In a Facebook post shared on Monday, June 1, Barker-Vormawor also challenged assertions by Member of Parliament for Assin South, Rev. John Ntim Fordjour, that the latest version of the bill contained 31 amendments and represented a weakened form of the earlier legislation.
According to him, that interpretation is “not true in substance,” insisting instead that a technical legal review conducted by his firm, Merton & Everett LLP, found extensive structural and substantive modifications that go beyond simple numerical comparisons.
Barker-Vormawor stated that his firm analysed the reintroduced legislation in March 2026 after it was brought back to Parliament by its sponsors.
He said the comparative assessment revealed at least 27 clearly identifiable textual and structural changes, with a broader counting approach suggesting as many as 64 modifications.
He argued that the narrative that the bill was simply reintroduced without significant alteration is inaccurate, adding that the drafting changes materially affect the structure, definitions, and enforcement framework of the legislation.
Among the key differences he highlighted was the restructuring of the legislative instrument from 20 sections in the 2024 Act to 19 clauses in the reintroduced version.
He also pointed to the inclusion of an expanded explanatory memorandum running approximately 19 pages, which outlines legislative history, constitutional justifications, and international law arguments, as well as detailed clause-by-clause explanations.
Barker-Vormawor further noted the deletion of a standalone offence relating to the “subversion of family values,” along with its associated penalties, and the removal of a broadly worded criminal offence that previously captured aiding or facilitating such conduct.

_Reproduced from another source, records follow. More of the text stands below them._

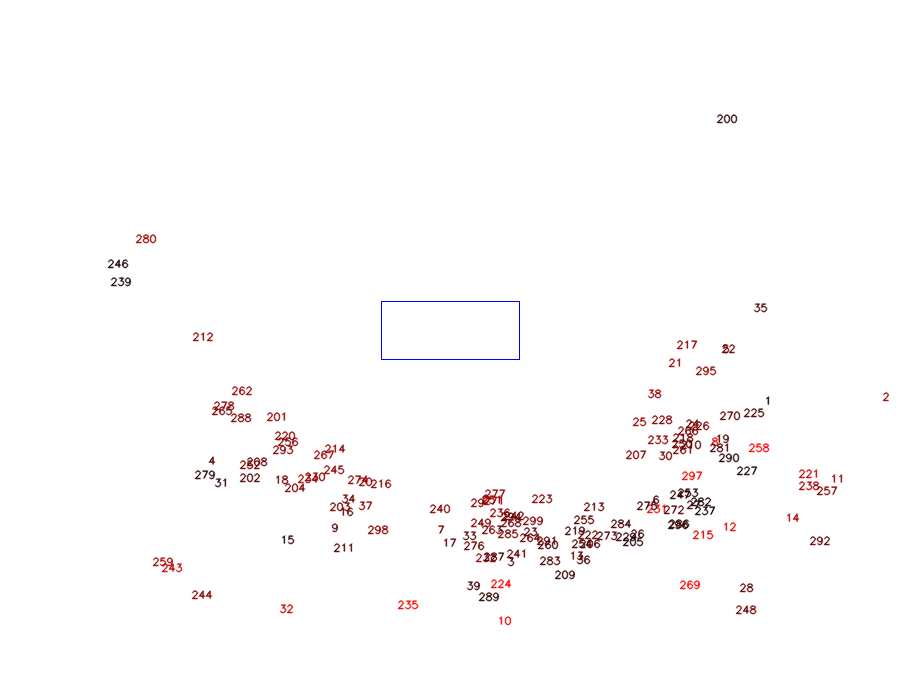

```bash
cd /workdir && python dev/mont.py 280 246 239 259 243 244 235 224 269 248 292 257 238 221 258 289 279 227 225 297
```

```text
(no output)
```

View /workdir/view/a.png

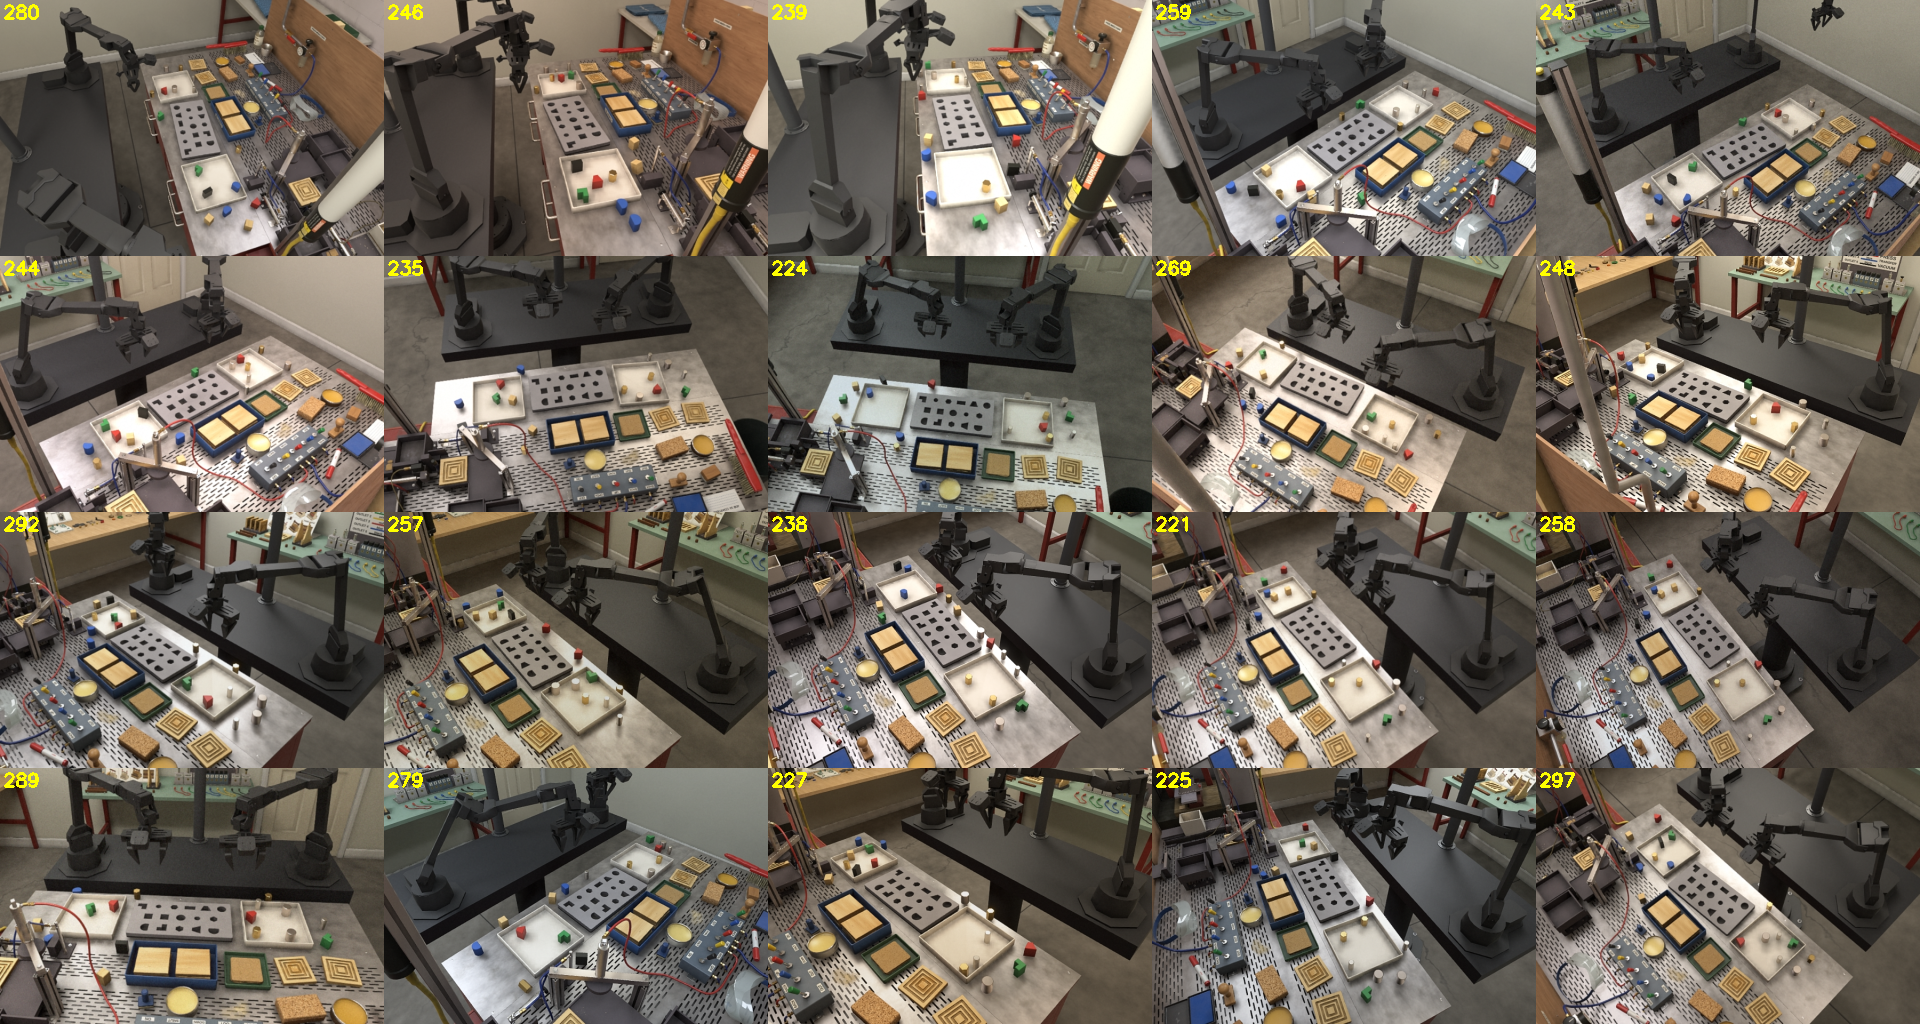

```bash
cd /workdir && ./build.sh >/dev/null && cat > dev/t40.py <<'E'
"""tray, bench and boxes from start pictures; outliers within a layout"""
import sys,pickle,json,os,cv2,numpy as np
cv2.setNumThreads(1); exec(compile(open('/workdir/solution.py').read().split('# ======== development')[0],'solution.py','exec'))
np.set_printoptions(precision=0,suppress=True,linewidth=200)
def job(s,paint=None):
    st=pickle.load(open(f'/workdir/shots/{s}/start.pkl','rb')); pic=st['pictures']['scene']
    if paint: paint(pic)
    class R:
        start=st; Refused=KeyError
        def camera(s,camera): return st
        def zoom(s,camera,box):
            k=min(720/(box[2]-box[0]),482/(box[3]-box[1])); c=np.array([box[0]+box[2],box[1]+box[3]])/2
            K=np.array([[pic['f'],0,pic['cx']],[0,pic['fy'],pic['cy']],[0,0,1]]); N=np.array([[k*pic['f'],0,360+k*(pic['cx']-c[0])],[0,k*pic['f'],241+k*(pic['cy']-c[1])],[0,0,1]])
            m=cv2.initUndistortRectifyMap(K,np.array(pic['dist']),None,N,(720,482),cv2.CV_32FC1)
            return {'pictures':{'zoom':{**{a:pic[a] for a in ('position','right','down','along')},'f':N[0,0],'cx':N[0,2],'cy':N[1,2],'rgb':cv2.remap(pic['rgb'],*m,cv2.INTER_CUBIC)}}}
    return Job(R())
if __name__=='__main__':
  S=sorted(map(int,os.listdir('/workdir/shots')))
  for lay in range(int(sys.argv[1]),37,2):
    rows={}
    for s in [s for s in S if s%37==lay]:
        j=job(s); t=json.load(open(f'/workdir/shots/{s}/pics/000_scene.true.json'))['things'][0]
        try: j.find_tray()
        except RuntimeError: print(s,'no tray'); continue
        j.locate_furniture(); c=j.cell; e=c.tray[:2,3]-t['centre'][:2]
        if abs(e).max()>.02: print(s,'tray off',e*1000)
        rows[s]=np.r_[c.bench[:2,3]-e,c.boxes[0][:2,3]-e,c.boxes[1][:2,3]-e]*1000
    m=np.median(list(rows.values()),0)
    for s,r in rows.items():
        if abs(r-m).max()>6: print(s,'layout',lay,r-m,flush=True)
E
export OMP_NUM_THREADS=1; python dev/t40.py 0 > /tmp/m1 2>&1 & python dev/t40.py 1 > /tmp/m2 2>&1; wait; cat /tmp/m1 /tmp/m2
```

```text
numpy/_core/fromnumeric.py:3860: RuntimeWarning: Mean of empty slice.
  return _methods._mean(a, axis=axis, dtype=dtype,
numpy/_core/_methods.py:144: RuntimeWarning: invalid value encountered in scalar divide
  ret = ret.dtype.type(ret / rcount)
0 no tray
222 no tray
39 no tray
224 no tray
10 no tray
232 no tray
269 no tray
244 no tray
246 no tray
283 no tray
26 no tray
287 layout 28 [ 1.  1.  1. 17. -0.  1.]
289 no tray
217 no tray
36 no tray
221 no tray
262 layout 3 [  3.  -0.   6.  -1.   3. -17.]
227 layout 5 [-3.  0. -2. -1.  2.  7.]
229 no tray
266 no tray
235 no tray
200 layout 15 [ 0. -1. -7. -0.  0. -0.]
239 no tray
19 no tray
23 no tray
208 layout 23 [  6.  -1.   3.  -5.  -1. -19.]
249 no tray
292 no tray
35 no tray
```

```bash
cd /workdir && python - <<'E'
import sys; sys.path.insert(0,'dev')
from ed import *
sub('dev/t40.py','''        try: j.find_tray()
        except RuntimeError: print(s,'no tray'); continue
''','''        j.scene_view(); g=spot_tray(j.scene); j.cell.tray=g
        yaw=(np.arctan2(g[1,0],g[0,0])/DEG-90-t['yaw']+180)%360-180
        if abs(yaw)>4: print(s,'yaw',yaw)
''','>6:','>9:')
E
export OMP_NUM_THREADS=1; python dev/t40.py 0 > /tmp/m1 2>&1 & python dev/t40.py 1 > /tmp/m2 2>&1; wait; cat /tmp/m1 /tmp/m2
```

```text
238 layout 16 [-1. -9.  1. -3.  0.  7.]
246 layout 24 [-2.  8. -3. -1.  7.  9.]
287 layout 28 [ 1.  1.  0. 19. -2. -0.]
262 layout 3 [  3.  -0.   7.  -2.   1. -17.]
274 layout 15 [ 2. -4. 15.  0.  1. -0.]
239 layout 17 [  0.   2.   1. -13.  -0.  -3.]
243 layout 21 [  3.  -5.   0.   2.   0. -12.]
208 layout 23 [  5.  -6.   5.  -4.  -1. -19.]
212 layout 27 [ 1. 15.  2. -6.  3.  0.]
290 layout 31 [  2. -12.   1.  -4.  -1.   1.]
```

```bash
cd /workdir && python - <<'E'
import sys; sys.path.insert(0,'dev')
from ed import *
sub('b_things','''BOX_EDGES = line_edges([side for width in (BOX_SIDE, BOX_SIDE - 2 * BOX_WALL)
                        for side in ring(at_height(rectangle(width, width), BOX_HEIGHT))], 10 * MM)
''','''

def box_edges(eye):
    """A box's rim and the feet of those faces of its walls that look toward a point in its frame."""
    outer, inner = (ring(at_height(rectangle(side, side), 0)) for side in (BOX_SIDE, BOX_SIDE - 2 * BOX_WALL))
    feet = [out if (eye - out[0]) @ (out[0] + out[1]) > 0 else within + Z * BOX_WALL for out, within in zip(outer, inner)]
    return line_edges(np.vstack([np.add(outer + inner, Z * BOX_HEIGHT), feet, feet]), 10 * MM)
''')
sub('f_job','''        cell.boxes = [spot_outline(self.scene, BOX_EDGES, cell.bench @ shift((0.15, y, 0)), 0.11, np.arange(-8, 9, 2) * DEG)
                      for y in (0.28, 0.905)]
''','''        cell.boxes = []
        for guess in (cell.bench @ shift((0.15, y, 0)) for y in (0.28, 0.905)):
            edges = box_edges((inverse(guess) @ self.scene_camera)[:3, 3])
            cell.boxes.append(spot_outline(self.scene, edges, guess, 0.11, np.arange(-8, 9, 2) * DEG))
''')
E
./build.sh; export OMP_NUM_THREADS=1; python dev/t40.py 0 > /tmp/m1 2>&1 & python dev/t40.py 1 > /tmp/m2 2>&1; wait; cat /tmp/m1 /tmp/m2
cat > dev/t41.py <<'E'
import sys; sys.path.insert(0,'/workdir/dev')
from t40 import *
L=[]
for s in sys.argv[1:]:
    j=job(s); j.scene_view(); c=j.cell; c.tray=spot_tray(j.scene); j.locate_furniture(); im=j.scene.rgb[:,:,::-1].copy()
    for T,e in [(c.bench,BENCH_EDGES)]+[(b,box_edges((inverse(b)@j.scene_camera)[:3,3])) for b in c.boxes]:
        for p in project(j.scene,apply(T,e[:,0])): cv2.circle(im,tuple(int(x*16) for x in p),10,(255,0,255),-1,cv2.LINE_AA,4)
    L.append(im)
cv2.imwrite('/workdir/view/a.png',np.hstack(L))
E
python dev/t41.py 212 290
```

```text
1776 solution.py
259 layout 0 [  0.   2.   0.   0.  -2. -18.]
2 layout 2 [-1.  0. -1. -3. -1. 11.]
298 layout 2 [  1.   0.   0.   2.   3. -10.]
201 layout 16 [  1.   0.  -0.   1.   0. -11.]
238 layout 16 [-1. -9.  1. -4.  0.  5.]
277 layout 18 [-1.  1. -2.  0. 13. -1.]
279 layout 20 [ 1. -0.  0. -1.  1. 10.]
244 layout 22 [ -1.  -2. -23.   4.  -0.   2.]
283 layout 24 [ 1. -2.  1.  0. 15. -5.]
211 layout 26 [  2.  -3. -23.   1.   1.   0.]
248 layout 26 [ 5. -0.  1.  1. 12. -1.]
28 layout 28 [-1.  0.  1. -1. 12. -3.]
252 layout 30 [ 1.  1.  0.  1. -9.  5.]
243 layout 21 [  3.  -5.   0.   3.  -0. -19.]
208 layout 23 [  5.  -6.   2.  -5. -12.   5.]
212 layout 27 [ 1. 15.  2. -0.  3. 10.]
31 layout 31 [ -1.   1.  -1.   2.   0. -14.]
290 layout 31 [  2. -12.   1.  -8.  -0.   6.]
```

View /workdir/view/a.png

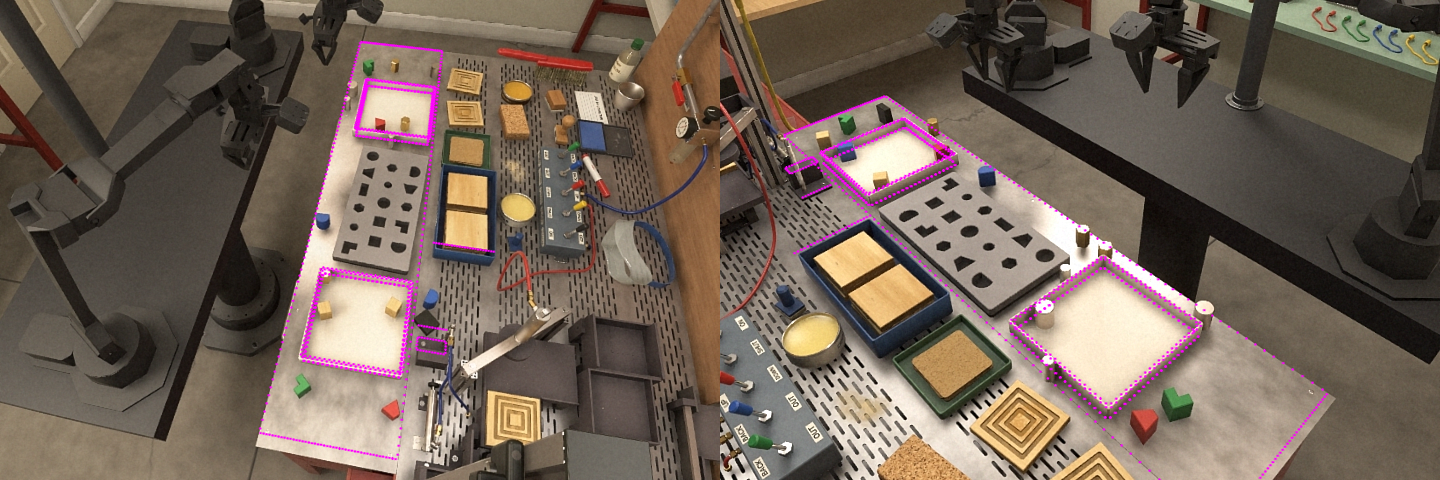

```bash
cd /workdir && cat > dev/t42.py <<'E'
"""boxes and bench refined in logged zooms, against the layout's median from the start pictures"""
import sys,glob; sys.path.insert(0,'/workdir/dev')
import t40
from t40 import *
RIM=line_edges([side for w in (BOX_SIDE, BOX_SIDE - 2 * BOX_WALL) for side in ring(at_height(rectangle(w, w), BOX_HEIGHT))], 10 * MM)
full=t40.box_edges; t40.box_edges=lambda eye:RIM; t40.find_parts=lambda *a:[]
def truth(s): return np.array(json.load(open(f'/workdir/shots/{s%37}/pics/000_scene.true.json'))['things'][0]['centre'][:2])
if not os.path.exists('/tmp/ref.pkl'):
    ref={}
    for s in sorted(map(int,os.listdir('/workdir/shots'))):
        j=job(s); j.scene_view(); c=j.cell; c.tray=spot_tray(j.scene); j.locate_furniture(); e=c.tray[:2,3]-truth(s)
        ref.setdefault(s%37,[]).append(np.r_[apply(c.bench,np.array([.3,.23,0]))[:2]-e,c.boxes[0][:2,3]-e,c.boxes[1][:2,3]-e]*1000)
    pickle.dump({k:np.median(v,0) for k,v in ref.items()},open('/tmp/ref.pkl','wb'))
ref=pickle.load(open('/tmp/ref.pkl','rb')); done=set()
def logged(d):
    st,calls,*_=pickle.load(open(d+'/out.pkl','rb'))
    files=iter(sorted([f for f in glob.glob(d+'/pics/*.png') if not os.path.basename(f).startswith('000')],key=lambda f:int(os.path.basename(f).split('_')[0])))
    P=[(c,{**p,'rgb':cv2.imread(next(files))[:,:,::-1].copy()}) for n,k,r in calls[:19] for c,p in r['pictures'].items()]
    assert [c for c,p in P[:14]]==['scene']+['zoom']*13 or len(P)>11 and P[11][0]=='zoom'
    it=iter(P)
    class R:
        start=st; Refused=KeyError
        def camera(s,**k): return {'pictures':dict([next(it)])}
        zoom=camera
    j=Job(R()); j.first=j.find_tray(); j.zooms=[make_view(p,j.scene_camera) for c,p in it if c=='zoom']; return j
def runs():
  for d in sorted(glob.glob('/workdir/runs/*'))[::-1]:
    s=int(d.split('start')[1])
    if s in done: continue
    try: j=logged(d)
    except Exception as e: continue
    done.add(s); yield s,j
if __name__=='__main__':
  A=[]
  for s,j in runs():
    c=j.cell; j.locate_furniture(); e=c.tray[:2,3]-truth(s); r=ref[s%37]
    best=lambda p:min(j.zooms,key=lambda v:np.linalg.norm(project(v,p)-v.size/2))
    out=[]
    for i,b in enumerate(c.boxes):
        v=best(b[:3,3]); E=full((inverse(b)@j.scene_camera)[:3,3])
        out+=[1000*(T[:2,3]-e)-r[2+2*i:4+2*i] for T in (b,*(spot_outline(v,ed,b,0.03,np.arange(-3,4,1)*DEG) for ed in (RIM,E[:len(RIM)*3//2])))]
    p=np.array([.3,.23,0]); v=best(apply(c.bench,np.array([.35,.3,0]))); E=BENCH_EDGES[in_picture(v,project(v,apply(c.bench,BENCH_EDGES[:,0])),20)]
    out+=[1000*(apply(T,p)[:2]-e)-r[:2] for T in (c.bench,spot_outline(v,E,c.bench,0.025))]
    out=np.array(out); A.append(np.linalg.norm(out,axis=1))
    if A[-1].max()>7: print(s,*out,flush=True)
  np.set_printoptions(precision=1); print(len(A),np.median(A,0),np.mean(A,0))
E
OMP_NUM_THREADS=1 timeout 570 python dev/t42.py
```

The legal practitioner explained that several offence-creating provisions were reformulated from direct criminal wording into prohibition-style drafting, using phrases such as “a person shall not,” while largely maintaining the original penalties.
He cited provisions relating to procurement, detention, brothel-related offences, gross indecency, void marriages, and funding or sponsorship activities as examples of this structural shift.
While he noted that penalties in many cases remained unchanged, he argued that the change in drafting style reflects a significant legal restructuring of how offences are framed and enforced.
A substantial portion of Barker-Vormawor’s analysis focused on expanded definitions and newly introduced identity categories within the bill.
He noted the inclusion of “queer” within the list of recognised identities under the legislation, as well as newly defined terms such as “intersex,” “non-binary,” and “pansexual.”
He also pointed to the introduction of catch-all provisions criminalising conduct or identity expressions considered contrary to binary gender classifications, which he argued significantly broaden the scope of potential liability.
Additionally, he raised concerns that the formal definition of “intersex” combined with certain operative clauses could create legal vulnerabilities for individuals who do not undergo surgical correction, depending on how the law is interpreted and enforced.
Barker-Vormawor’s intervention directly challenges political interpretations of the bill, particularly claims that the reintroduced version is materially weaker than the earlier legislation.
Instead, he argues that the bill reflects a complex mixture of deletions, structural rewrites, and definitional expansions that cannot be accurately reduced to a simple count of amendments.